On Tue, Nov 13, 2012 at 4:33 PM, Darin Adler <da...@apple.com> wrote:
> On Nov 13, 2012, at 4:01 PM, Dirk Pranke <dpra...@chromium.org> wrote:
>
>> It turns out that we have a reasonably large number of tests that produce 
>> the exact same pixel results. On chromium-mac on 10.8, for example, there 
>> are 2048 tests that share a result with some other test. 50 of them, for 
>> example, draw a green square in the upper left corner of the page (e.g., for 
>> svg/custom/root-element.html).
>
> It seems to me that when we find a pattern like this, we should create a 
> hand-coded reference test result.
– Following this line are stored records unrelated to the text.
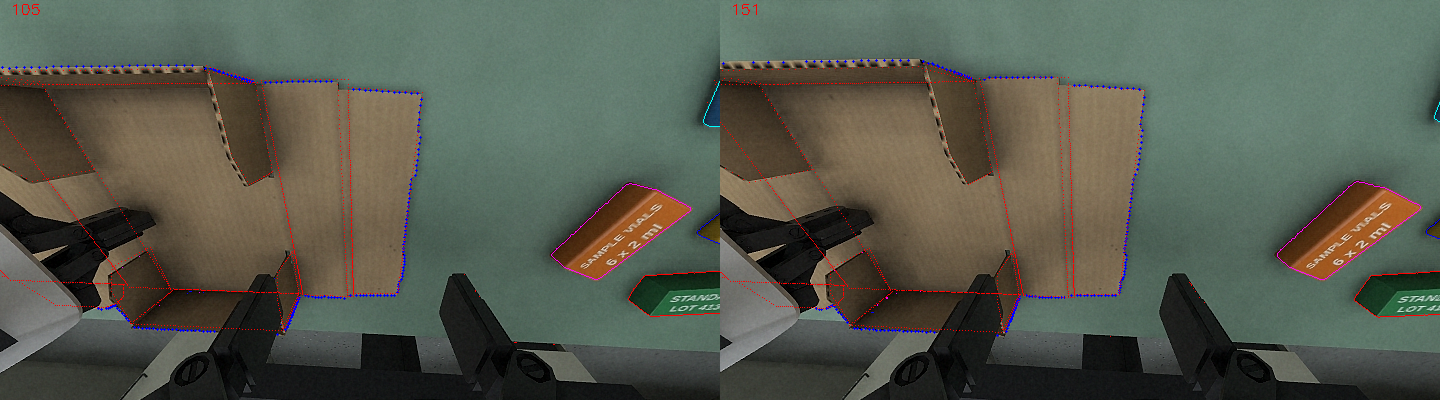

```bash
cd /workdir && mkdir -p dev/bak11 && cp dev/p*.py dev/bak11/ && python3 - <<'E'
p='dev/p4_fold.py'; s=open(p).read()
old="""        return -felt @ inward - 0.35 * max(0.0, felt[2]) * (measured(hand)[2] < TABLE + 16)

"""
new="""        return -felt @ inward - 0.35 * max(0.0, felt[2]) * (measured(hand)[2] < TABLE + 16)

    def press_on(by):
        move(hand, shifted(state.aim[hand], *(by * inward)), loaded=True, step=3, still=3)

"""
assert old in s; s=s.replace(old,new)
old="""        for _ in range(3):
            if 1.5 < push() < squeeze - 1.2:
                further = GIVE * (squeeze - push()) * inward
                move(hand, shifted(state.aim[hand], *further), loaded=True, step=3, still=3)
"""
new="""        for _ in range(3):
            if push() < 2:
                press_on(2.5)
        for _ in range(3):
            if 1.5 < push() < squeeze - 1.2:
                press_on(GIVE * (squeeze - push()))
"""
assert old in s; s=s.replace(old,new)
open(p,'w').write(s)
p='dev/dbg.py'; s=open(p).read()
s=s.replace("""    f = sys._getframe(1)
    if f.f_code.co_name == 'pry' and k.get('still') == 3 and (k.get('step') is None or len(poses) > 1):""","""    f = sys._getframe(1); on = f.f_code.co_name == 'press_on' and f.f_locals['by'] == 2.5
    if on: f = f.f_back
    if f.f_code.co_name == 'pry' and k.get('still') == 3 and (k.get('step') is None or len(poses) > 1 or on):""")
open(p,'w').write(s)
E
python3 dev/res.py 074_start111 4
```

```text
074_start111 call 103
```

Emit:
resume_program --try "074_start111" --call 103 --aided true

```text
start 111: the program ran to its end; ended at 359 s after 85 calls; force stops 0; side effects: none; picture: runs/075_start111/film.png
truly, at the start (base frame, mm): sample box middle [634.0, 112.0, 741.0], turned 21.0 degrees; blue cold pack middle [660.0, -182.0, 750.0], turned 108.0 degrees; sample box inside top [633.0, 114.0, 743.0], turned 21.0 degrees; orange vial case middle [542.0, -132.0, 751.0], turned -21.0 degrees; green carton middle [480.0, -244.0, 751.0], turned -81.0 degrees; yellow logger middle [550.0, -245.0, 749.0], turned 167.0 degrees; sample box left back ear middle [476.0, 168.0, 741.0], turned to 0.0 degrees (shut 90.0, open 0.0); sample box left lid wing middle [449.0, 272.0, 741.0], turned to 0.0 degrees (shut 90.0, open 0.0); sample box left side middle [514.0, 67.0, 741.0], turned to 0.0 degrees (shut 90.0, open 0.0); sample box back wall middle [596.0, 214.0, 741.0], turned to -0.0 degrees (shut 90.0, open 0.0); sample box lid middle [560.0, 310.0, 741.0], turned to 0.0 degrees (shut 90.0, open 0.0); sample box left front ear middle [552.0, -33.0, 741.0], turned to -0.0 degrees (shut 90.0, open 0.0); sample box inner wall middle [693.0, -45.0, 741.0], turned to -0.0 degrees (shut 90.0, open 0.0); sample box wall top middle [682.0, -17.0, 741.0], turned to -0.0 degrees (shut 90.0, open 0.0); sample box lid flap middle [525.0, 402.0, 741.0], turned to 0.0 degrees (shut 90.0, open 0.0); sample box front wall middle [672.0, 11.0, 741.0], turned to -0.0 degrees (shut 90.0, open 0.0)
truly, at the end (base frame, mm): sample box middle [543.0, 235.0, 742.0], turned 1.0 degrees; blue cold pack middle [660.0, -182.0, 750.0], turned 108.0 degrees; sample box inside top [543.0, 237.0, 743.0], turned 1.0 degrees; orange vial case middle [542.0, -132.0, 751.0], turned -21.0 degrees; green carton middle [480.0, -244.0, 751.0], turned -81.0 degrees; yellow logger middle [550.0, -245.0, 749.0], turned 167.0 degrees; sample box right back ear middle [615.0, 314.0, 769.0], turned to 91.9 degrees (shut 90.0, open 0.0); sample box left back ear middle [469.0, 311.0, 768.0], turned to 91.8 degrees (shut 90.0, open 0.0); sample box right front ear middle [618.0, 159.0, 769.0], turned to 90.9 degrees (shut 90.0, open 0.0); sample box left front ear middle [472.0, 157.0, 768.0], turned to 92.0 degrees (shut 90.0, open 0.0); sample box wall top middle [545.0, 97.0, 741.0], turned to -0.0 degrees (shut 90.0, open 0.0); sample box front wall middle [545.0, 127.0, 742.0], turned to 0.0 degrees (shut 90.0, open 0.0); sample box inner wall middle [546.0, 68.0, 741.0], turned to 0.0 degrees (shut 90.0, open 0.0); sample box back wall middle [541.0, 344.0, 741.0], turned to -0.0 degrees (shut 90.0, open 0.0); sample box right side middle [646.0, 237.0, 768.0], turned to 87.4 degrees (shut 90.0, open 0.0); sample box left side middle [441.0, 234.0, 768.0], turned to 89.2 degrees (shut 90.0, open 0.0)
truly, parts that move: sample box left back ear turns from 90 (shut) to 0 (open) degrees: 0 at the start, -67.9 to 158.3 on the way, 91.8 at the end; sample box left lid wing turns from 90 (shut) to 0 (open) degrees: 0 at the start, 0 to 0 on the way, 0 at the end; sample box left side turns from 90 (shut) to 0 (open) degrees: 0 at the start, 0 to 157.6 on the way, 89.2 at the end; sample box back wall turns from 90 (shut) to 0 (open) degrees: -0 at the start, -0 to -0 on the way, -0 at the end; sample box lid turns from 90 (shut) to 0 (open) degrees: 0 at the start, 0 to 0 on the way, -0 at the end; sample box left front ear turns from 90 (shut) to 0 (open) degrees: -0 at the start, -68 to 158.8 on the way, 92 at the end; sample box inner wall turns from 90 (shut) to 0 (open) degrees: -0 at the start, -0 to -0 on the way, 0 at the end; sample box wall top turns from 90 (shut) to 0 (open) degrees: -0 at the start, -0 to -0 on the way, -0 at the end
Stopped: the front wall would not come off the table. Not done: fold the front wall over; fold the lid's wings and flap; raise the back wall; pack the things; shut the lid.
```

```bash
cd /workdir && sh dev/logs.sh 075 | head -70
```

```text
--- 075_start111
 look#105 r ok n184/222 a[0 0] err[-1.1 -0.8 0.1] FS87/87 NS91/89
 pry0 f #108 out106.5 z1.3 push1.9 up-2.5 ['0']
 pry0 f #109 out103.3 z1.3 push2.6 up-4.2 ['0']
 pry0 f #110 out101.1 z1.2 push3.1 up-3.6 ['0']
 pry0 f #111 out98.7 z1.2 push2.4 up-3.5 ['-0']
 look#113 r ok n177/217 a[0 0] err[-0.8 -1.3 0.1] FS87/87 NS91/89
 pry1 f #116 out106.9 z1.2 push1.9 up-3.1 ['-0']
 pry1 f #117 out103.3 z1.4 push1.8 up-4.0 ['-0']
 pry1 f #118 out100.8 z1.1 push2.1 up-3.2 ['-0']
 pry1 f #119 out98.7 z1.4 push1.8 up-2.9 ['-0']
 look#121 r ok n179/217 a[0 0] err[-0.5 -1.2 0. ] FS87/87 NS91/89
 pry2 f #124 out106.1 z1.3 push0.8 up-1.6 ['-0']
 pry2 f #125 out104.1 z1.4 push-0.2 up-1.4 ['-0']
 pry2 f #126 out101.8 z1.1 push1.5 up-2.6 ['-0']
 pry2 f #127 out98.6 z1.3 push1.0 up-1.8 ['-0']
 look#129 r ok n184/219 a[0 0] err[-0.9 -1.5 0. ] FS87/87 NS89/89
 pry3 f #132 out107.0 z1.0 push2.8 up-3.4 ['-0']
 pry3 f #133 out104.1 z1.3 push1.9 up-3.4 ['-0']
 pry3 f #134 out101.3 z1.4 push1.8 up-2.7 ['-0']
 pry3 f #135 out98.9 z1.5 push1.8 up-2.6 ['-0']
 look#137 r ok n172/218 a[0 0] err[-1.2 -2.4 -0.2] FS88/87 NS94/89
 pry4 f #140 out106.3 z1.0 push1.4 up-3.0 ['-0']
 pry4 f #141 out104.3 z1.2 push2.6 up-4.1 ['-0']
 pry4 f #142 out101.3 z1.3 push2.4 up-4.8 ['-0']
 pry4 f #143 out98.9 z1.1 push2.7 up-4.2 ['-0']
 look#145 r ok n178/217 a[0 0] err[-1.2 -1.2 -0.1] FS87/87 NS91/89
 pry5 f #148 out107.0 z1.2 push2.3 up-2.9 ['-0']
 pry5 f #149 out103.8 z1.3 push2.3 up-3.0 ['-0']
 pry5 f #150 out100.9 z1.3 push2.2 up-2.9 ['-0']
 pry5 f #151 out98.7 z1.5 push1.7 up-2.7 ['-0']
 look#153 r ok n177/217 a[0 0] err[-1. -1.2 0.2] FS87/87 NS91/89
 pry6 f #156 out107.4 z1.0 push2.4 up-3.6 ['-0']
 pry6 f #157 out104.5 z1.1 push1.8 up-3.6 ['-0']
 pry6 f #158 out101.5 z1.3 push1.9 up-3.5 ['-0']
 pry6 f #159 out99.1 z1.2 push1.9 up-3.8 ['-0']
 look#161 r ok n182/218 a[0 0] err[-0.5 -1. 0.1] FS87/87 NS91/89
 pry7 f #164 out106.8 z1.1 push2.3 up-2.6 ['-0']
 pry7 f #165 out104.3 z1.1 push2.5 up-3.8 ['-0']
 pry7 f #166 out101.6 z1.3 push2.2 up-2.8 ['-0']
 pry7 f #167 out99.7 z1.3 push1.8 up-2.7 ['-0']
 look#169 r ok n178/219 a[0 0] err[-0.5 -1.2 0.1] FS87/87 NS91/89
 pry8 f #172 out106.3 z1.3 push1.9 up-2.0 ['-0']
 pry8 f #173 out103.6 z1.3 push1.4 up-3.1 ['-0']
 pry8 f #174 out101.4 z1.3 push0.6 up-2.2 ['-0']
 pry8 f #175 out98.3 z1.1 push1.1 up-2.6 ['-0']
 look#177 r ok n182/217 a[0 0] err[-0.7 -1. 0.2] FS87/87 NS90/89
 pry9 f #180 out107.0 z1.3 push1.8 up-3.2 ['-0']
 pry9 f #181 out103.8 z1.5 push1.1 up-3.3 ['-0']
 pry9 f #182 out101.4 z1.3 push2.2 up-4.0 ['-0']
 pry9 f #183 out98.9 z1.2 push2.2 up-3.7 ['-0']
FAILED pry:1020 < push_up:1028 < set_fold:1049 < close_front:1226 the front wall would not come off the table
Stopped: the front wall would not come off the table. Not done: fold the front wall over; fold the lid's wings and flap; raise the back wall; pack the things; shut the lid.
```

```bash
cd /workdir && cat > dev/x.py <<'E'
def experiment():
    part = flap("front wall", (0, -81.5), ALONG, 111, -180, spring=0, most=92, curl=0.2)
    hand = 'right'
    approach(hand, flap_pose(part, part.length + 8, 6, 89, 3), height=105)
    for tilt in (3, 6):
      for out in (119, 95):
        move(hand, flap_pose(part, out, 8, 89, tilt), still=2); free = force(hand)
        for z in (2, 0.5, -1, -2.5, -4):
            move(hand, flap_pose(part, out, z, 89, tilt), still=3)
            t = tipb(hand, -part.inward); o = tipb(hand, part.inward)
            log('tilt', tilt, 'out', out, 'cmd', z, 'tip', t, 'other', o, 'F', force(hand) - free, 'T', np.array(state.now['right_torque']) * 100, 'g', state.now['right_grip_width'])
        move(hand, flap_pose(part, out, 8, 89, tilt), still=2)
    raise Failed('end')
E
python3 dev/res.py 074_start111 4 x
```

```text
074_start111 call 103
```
The fact that so many tests produce the 
> same pixels means that each reference can be used to move a lot of tests from 
> the pixel test to the reference test category.
>
> I don’t think we need to do that <iframe> thing you said, as long as there 
> are large sets of tests with the same result, since if the payoff for each 
> reference is big enough, it should be affordable to hand-write the reference 
> file.
>

I don't think I'm understanding you. Wouldn't the fact that there are
a large set of tests with the same result be an argument *for* doing
the iframe thing? What is the advantage to having 50 copies of a
hand-coded "green square in upper left corner" reference test?